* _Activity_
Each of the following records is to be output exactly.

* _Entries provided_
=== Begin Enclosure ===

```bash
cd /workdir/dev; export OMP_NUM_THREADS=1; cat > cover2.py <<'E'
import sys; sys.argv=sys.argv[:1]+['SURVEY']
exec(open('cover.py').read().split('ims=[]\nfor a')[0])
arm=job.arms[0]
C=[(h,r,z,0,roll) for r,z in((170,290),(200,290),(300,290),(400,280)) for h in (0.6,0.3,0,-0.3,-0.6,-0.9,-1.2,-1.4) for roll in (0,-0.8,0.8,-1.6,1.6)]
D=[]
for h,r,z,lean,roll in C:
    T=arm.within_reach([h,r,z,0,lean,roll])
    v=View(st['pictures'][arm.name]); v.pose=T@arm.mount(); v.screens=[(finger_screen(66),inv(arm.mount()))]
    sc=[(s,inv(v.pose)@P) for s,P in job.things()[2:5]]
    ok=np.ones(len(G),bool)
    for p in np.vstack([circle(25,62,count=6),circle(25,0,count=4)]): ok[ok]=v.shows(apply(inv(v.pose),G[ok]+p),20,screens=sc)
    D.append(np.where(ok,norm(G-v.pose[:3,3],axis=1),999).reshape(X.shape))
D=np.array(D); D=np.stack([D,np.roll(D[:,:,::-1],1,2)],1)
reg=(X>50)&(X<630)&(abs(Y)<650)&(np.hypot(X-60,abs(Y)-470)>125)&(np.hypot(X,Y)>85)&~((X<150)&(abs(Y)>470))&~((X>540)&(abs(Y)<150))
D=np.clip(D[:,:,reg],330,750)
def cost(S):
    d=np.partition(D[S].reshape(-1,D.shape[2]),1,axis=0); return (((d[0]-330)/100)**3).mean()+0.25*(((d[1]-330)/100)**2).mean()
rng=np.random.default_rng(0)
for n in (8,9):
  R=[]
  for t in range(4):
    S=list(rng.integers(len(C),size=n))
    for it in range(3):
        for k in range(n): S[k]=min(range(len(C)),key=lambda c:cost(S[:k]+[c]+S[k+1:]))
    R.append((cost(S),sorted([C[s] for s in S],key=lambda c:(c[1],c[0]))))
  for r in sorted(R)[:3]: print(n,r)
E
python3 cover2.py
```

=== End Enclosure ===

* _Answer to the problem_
```bash
cd /workdir/dev; export OMP_NUM_THREADS=1; cat > cover2.py <<'E'
import sys; sys.argv=sys.argv[:1]+['SURVEY']
exec(open('cover.py').read().split('ims=[]\nfor a')[0])
arm=job.arms[0]
C=[(h,r,z,0,roll) for r,z in((170,290),(200,290),(300,290),(400,280)) for h in (0.6,0.3,0,-0.3,-0.6,-0.9,-1.2,-1.4) for roll in (0,-0.8,0.8,-1.6,1.6)]
D=[]
for h,r,z,lean,roll in C:
    T=arm.within_reach([h,r,z,0,lean,roll])
    v=View(st['pictures'][arm.name]); v.pose=T@arm.mount(); v.screens=[(finger_screen(66),inv(arm.mount()))]
    sc=[(s,inv(v.pose)@P) for s,P in job.things()[2:5]]
    ok=np.ones(len(G),bool)
    for p in np.vstack([circle(25,62,count=6),circle(25,0,count=4)]): ok[ok]=v.shows(apply(inv(v.pose),G[ok]+p),20,screens=sc)
    D.append(np.where(ok,norm(G-v.pose[:3,3],axis=1),999).reshape(X.shape))
D=np.array(D); D=np.stack([D,np.roll(D[:,:,::-1],1,2)],1)
reg=(X>50)&(X<630)&(abs(Y)<650)&(np.hypot(X-60,abs(Y)-470)>125)&(np.hypot(X,Y)>85)&~((X<150)&(abs(Y)>470))&~((X>540)&(abs(Y)<150))
D=np.clip(D[:,:,reg],330,750)
def cost(S):
    d=np.partition(D[S].reshape(-1,D.shape[2]),1,axis=0); return (((d[0]-330)/100)**3).mean()+0.25*(((d[1]-330)/100)**2).mean()
rng=np.random.default_rng(0)
for n in (8,9):
  R=[]
  for t in range(4):
    S=list(rng.integers(len(C),size=n))
    for it in range(3):
        for k in range(n): S[k]=min(range(len(C)),key=lambda c:cost(S[:k]+[c]+S[k+1:]))
    R.append((cost(S),sorted([C[s] for s in S],key=lambda c:(c[1],c[0]))))
  for r in sorted(R)[:3]: print(n,r)
E
python3 cover2.py
```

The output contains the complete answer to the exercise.